The nature of the act involved is the determinative factor. Putting an administrative act in the clothes or form of a legislative act, i. e., a resolution, does not change its true nature. The legislative purpose to limit the president’s right to vote cannot be so thwarted. If it can, every council activity can be so transformed, the limitation of section 31 frustrated, and the president will have power in a deadlock to act without limitation on anything which is the subject of council action, contrary to the precise language of section 31, although not a member of the council and despite the fact that when he was a member it was decided that his right to vote was limited. (People ex rel. Argus Co. v. Bresler, supra.)
Administrative or executive acts of appointment may not be properly embodied in a resolution or an ordinance, to achieve a subversive objective, where there is in section 34 a specific and *284precise manner set out for the making of such appointments, which maimer of exercise of power is mandatory.
Respondent invokes Matter of Brearton (44 Misc. 247). It is said that case authorized the appointment of a clerk in the form of a resolution. The question there presented arose under the old section 33 of the Second Class Cities Law of 1898, which provided that “ All appointments or designations made by the common council shall be by viva voce vote.”
The appointment of a city clerk of Troy was involved. The legality of his selection was affected by whether a quorum was present and the manner of voting. It was held that a quorum was present, and that the taking of the vote by having each member state orally for whom he voted was a compliance with the above quoted provision, “All appointments * * * shall be by viva voce vote.” No resolution was utilized. No question of the propriety of using a resolution to effect an appointment was involved. Reference to such a method was dictum, and the word “ resolution ” might well have been inadvertently used for “ motion.” The clerk’s appointment was in strict compliance with the method presently specified in section 34.

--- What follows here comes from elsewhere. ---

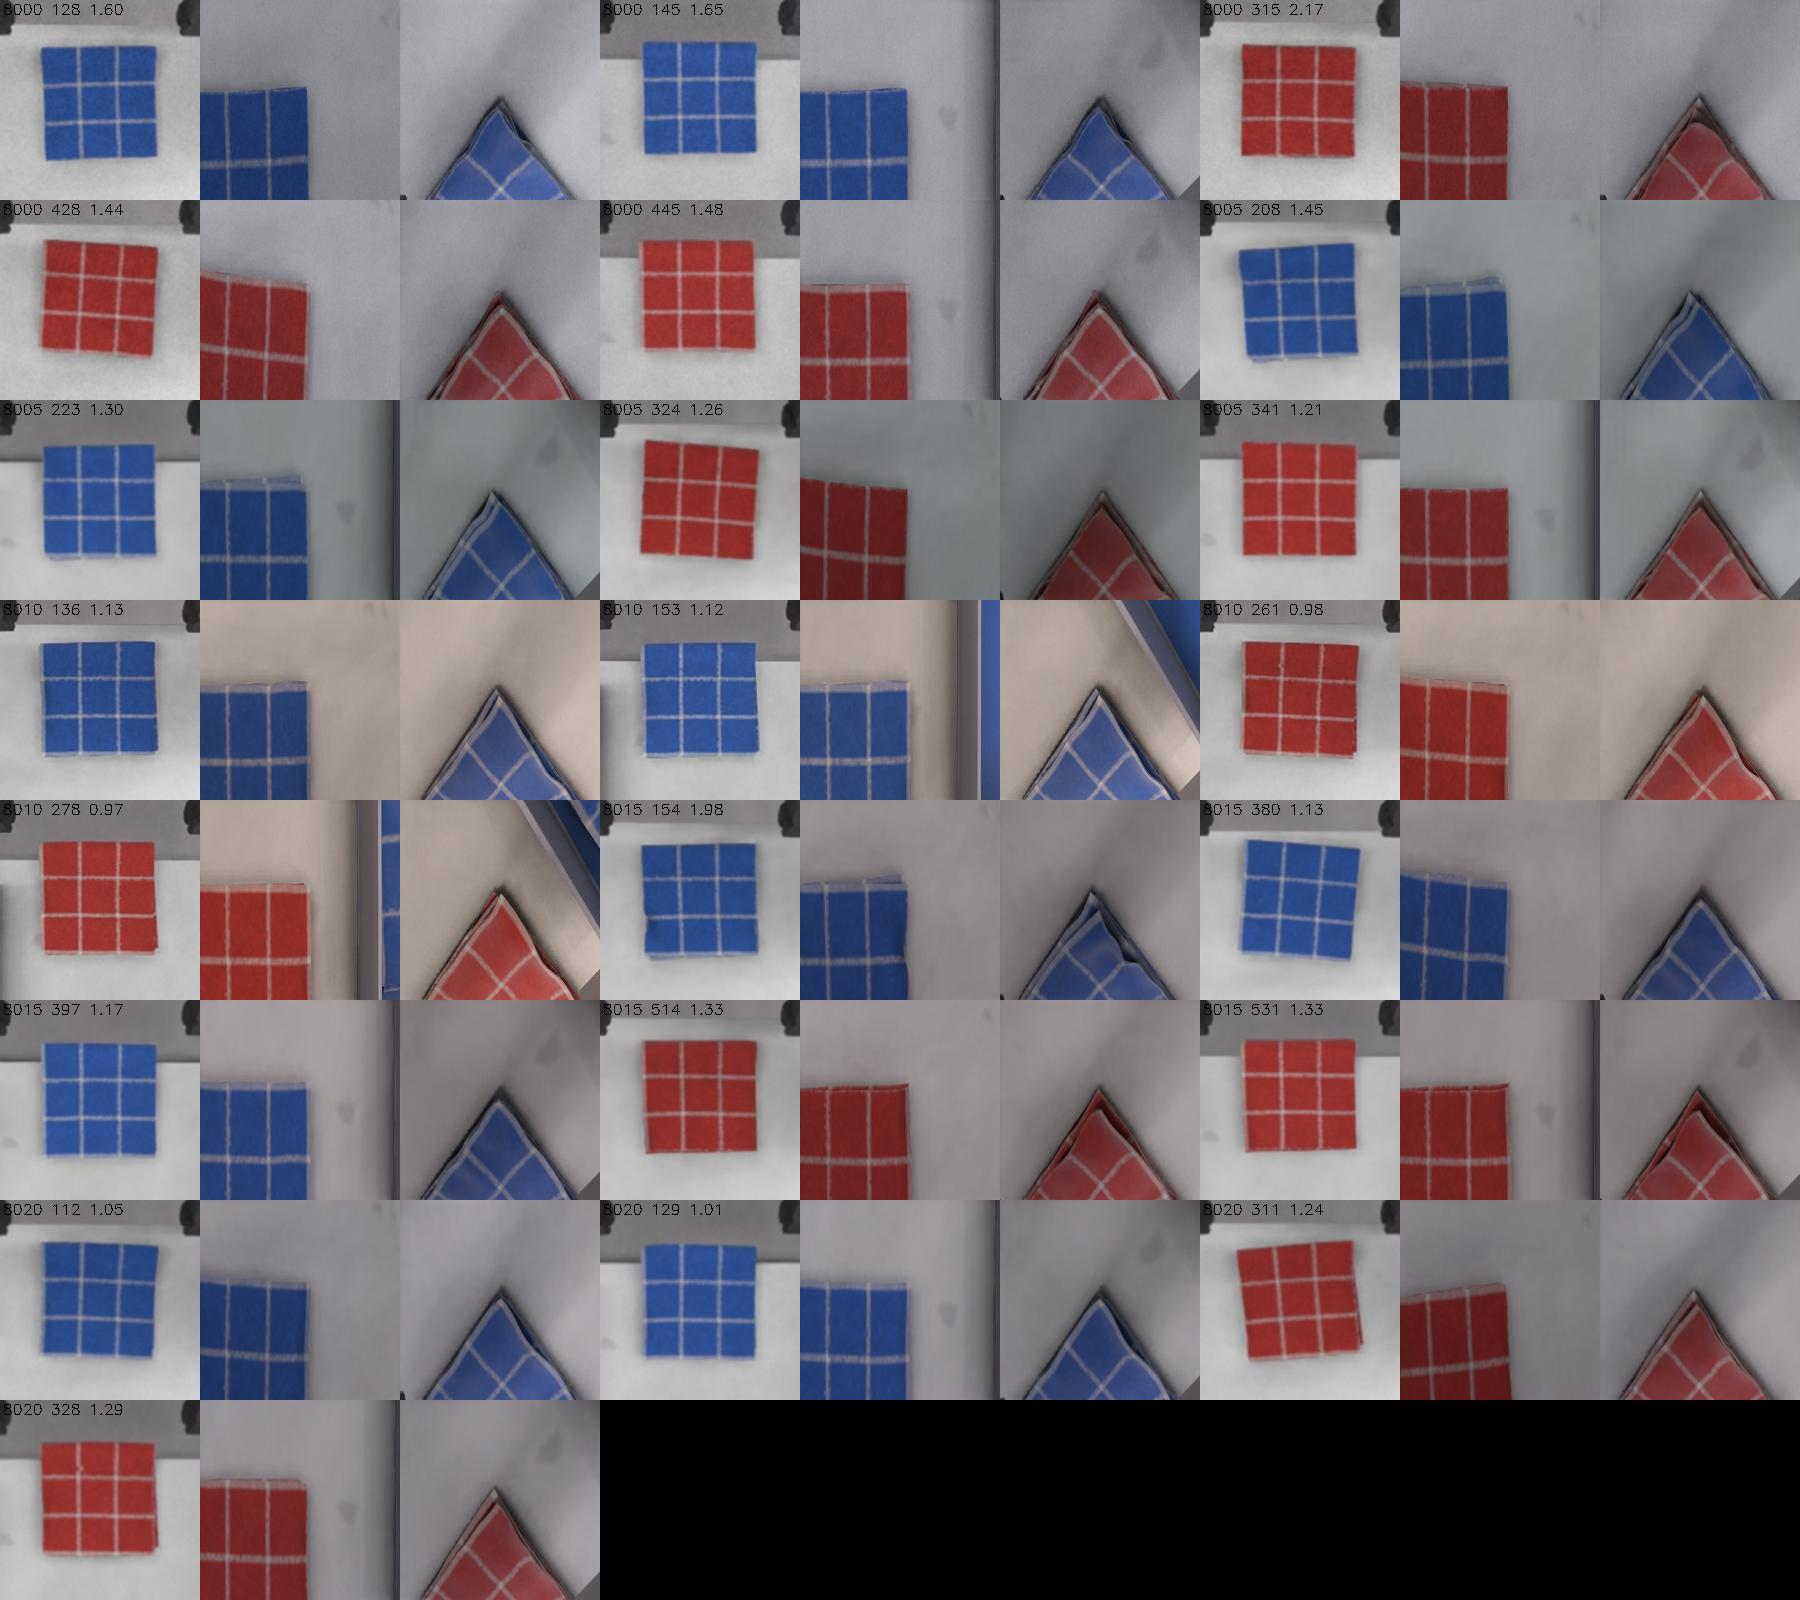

Accordingly, the president of the council (Cotter) was not authorized to vote for the appointment of a city clerk. His vote was a nullity. The certificate of election issued by him to Heafy was invalid; the appellant McCabe continued as a hold-over (Public Officers Law, § 5) to be city clerk, as a result of the tie vote of those legally entitled to vote.
• This same result ensued in Matter of Commerdinger (246 App. Div. 834). There the electors cast an equal number of votes for the candidates of the two major parties, and under Public Officers Law, section 5, the incumbent continued in office as a hold-over.
This statutory provision prevents ill consequences arising from a deadlock, either as a result of a vote of the electorate or of a board or legislative body. The interpretation placed on. the statutes makes for no inconvenience in organizing in connection with committees of the legislative body. The entire body can function as a committee on any subject; or they can organize committees with equal representation to the two factions or groups on each committee and proceed with the local legislative business.
We must take the statutes as we find them. All we may do is to declare the law as expressed in the . statutes. We cannot change statutes. We must leave that to the Legislature.
The order granting petitioner’s motion should be reversed on the law, with ten dollars costs and disbursements, and the motion denied, with ten dollars costs.
Lazansky, P. J., Young, Hagarty and Johnston, JJ., concur.
*285Order adjudging that Francis J. Heafy is the duly elected clerk of the common council of the city of Yonkers and directing the delivery to him of the books, papers, money and property belonging or appertaining to the office of the clerk of the common council and city clerk of said city of Yonkers, reversed on the law, with ten dollars costs and disbursements, and motion denied, with ten dollars costs.